Similarly, the greatest beaver pond increases since 1976–84 occurred in northern and western tundra regions as beavers colonized new regions and engineering increased; the same eastern areas near the treeline already showed considerable evidence of beaver engineering in 1976–1984 (Fig. 4). Of the 2015–2019 beaver pond locations falling within 1976–84 imagery (n = 2875), 27.6% (n = 547) of modern ponds were present in 1976–84 images, 72.4% (n = 1432) of modern ponds were absent; 896 ponds were excluded due to inadequate resolution to make a clear determination. Aerial photography from 1949–55 covering primarily the western, coastal portion of the region contained no distinctive beaver ponds. There are 790 beaver ponds in the same area of the 2006–2020 images (Fig. 4); 0.7% (n = 4) of modern pond locations showed possible beaver ponds, 99.3% (n = 538) of those ponds were absent in 1949–55 photography, and 248 of the ponds were excluded due to inadequate resolution to make a clear determination. This time series analysis demonstrates the northward and westward colonization of Arctic tundra streams, rivers, and lakes by beavers since 1949. Once beaver engineering appeared in the 1970s and later, these predominantly lowland areas experienced rapid expansion of pond engineering after 2000.
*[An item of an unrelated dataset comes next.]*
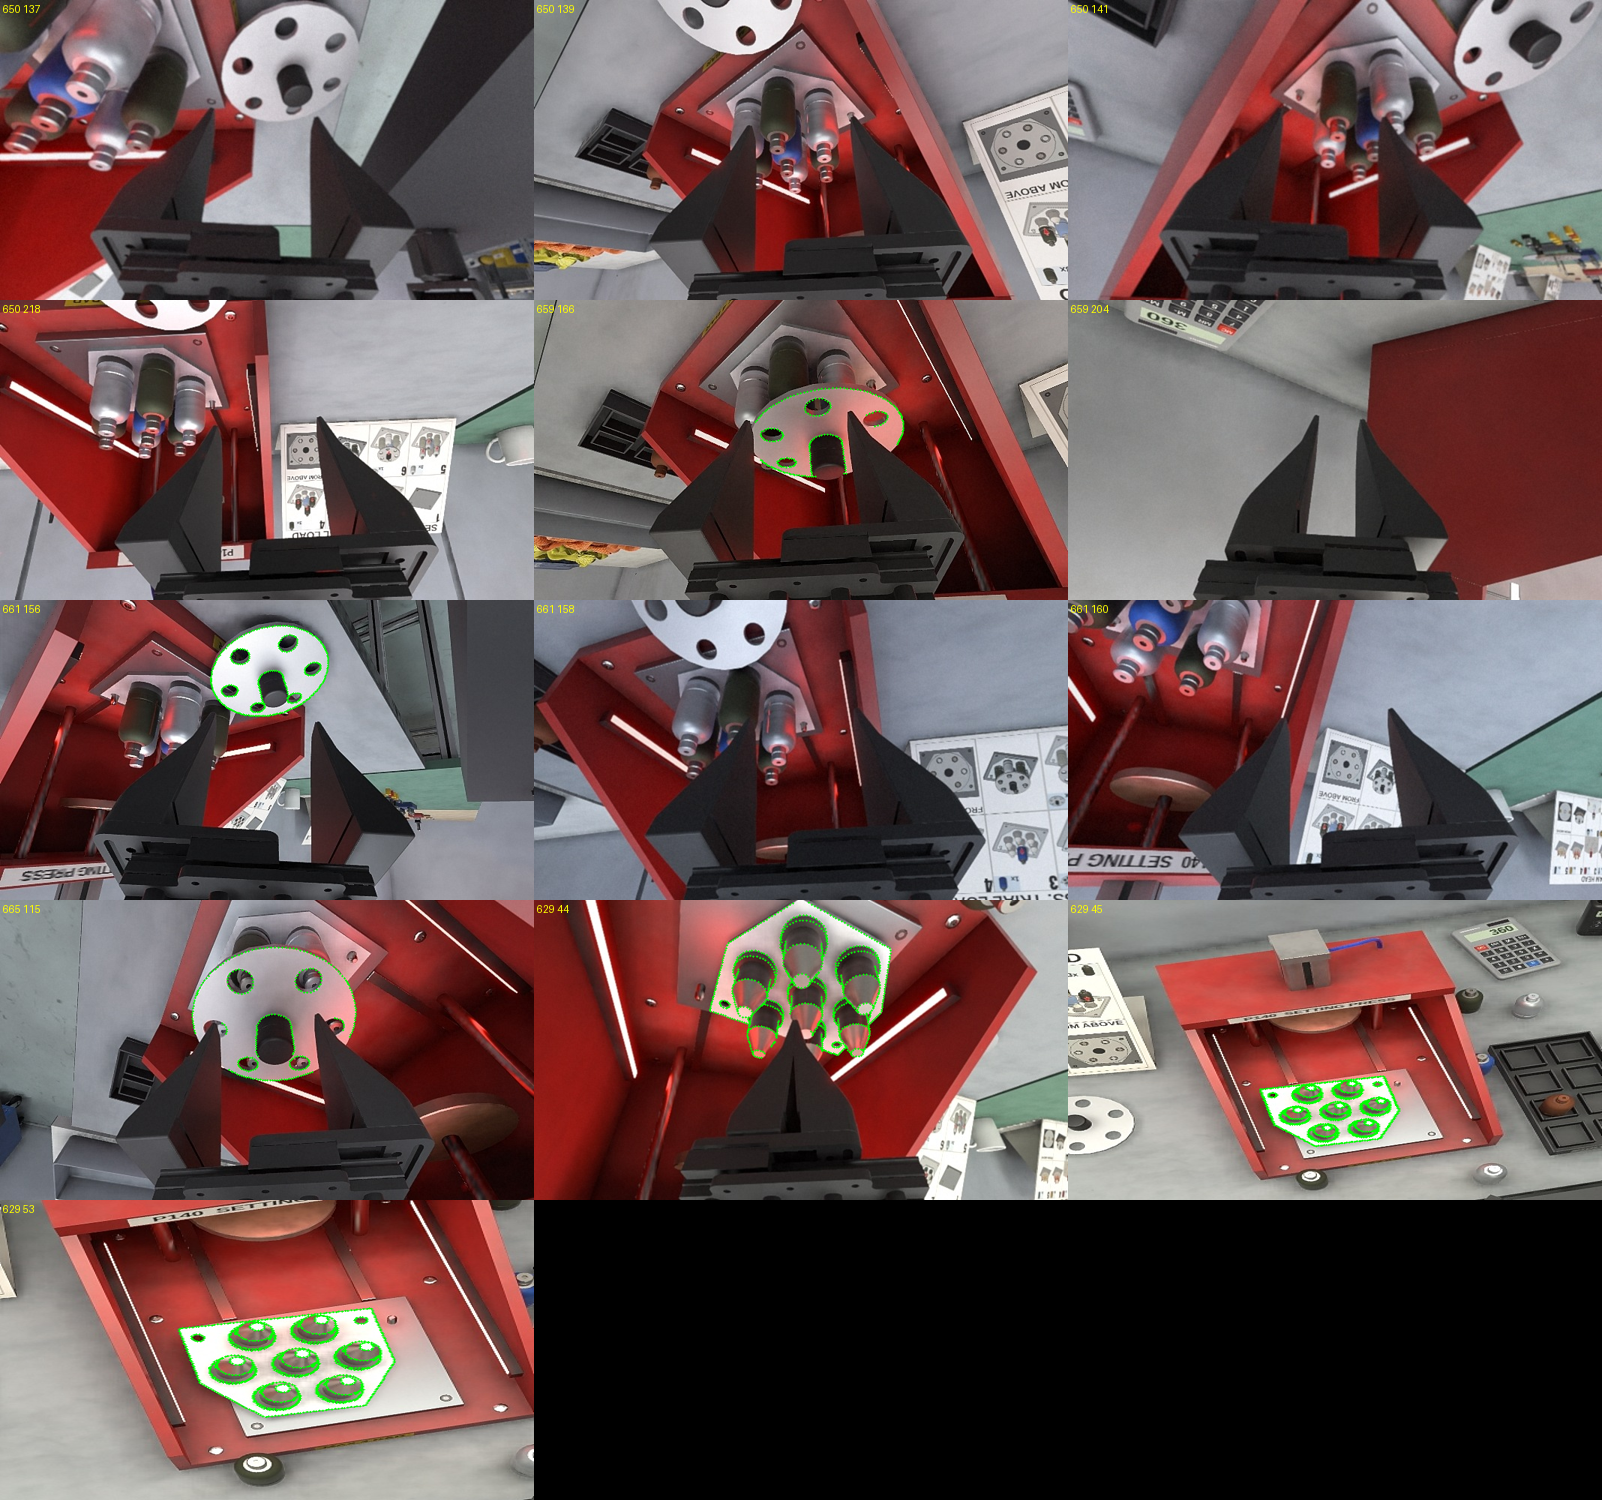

Increases in beaver ponds since ~ 1950 and ~ 1980. Percent of 1949–55 (a) and 1976–84 (b) beaver ponds in locations of modern beaver ponds (2015–2019). Four possible beaver ponds in 1949–55 aerial photography existed in the locations of 538 modern ponds (a). The pattern of colonization from treeline westward is evident as western areas having experienced the greatest increase in beaver engineering since 1976 (b).
Local observations of beaver expansion
Annual Alaska Department of Fish & Game furbearer reports from 1965 to 2017 describe how beaver populations colonized new watersheds northward and westward and then increased, including repeated observations and concerns from people in remote communities who had witnessed the influx of beavers20. Author, photographer, and guide Seth Kantner was born in 1965 on the banks of the Kobuk River and spent his life traveling the Kobuk River, the lower Noatak River, and surrounding tributaries, encompassing the northern half of our study area during the same period encompassed in the time series of imagery. The areas he regularly traveled as a child (middle Kobuk River, Fig. 3, area B) always had beavers, but during his lifetime he observed their engineering expanding northward and westward into new rivers and streams. Kantner writes “In the mud and willows along the shores, at waterline, the golden glint of peeled saplings catches our eyes. Up higher, poplars lean off stumps, as if an army of woodchoppers has moved up this valley. Everywhere is the sign of beaver”33. He also observed the arrival (ca. 1990) and then increase (2000-present) in beaver lodges and engineering as they appeared and increased on the west coast of Alaska around the town of Kotzebue26. Kantner’s observations are echoed by the observations of others in a dozen remote communities across the region, evident in furbearer and myriad subsistence harvest reports (mostly fish reports) across the region20,23,24,25, as well as National Park Service mammal survey reports21,22. These direct observations from Arctic residents and scientists strongly align with the remote sensing results presented here.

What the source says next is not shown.